LOISIRS / PROFESSION
Tu auras l’impression en arrivant à Buenos Aires d’être un gros/se nul/le. C’est normal, à les entendre tu as l’impression que tout le monde
– est multi-casquette,
– étudie 2  filières universitaires à la fois : genre droit + psycho ou histoire + psycho (beaucoup de psycho toujours, ça fera l’objet d’un prochain billet)
– a 2 métiers : agent d’assurances + photographe, chef + réalisateur de ciné.
– a plusieurs talents dont il semble vivre : « soy fotografo y guitarista » ou « soy profe de yoga y actriz… »

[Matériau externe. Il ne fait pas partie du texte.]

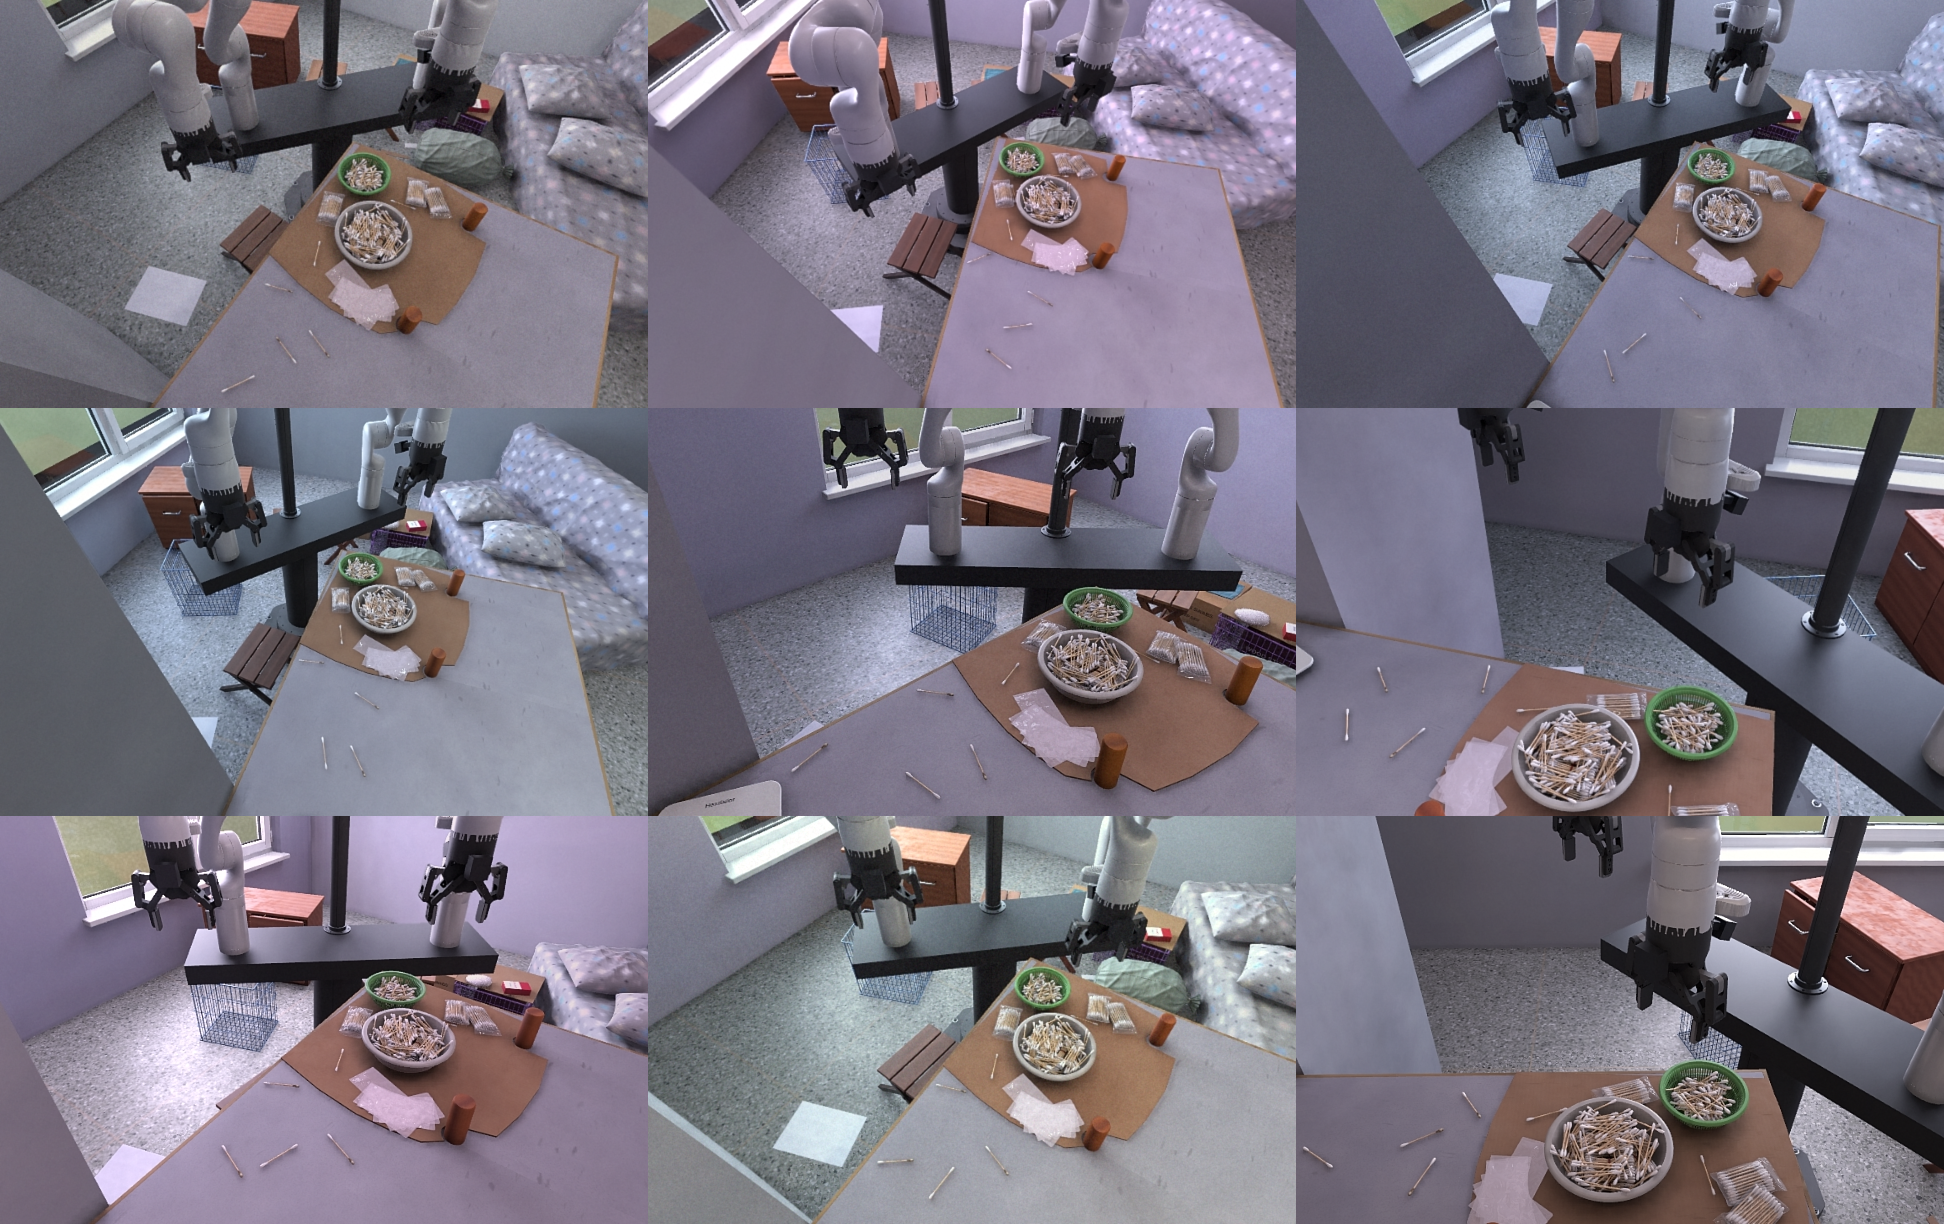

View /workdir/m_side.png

Tu te diras du coup que tu n’es finalement qu’un gros naze à n’avoir étudié que la mécanique, que l’hôtellerie ou que les sciences. Même en cherchant bien tu ne te souviendras plus de  la dernière fois où tu as exercé un quelconque talent artistique (la vidéo pourrie que tu as réalisée au mariage de ton cousin ne compte pas, non). Tu comptes d’ailleurs bientôt faire un procès à tes parents. C’est vrai quoi, ils auraient dû te mettre à l’école du cirque, à la guitare et en cours d’art plastique tout en même temps  dès 6 ans et tu serais peut être arrivé/e à la cheville des Argentins, ces surdoués de la life. Alors je t’arrête tout de suite, halte-là l’auto-lynchage, reprenons du début.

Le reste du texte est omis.